I am pretty new to KTVA so I am very happy to get to know you and have some interesting conversations. I am having some troubles mixing my vocals and having them "present" in the song. Maybe you can help me :)

So I recorded my vocals three times and panned two versions. That normally gets the job done but unfortunately not this time.
I recorded again (this time only once) and tried to mix it a little differently which did not make me happy again :(
Maybe you have some ideas what I could try to do to make them sound really fat and present in the mix.
By the way its a rock song with some loud vocals in it.
I am using a Rode NT1 microphone, Scarlett 2i2 interface and Cubase (with compressor, EQ, maximizer... from Cubase).

I thought i might try to record my vocals again without using the pop filter and maybe increase the distance to the microphone?
Also what would you say is the best distance from the microphone when changing from quiet to loud vocals?

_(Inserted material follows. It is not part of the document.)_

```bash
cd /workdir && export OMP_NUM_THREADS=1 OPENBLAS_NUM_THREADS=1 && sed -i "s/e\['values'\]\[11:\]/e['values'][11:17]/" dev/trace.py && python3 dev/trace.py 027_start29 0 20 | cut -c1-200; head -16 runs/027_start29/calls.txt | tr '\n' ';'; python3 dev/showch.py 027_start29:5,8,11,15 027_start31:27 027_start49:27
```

Thanks already for your ideas! :)



  • Klaus_TKlaus_T Moderator, 2.0 PRO Posts: 2,287
    Hi Linda, of course it would be best to hear the mix in order to help you, but I can try to give you some general pointers (which might or might not work for you):

    distance from mic: try about 15-30 cm away from the mic for softer passages, and back off a bit for louder passages. it really depends on your voice and volume and style, so you need to experiment. You can leave the pop filter in place, the normal ones should not be a big deal for the sound. if you go really close to the mic, you will notice a bass boost, that's the proximity effect. you might want to play with it, i.e. move into that distance. for starters, I would not recommend it though, you might overdo it and create problems. the better your booth/room is, the further you can move away from the mic without catching too much room noise/reflections. the vocals will pop out more if you are rather close to the mic. in a studio setup, I'd say 50 cm away from the mic is already rather far for lead vocals, but it really depends, see above.

    as far as EQ, you can try this (as a starting point):

    -low cut below around 100 Hz, depending on your timbre
    -try a slight boost around 120-180 Hz maybe, it's where the main formant should be for females (not sure if that is the right term)
    -a narrow dip of a few dB in the 200 Hz range, this is where the "bucket-y" resonances are (if necessary)
    -400-500 Hz, you can slightly boost there for better definition
    - the area around 3 kHz is where the voice is most prominent (a telephone speaker is transmitting almost exclusively this range); a wider Q boost here can do wonders, but you need to be careful. these frequencies also can sound very harsh quickly; you might want to use several bands to be able to cut/boost more precisely, and optimize the curve (never worry about the visual shape of the curve though, if it sounds good, it is good).
    -sibilants are around 7 kHz, you either EQ them here, or use de-essing. make sure to place the mic in a way that you don't have to use this excessively

    as a general rule for EQing: you want to reduce frequencies selectively ("narrow" Q), and boost with a "wider" Q setting, otherwise, it will sound unnatural quickly.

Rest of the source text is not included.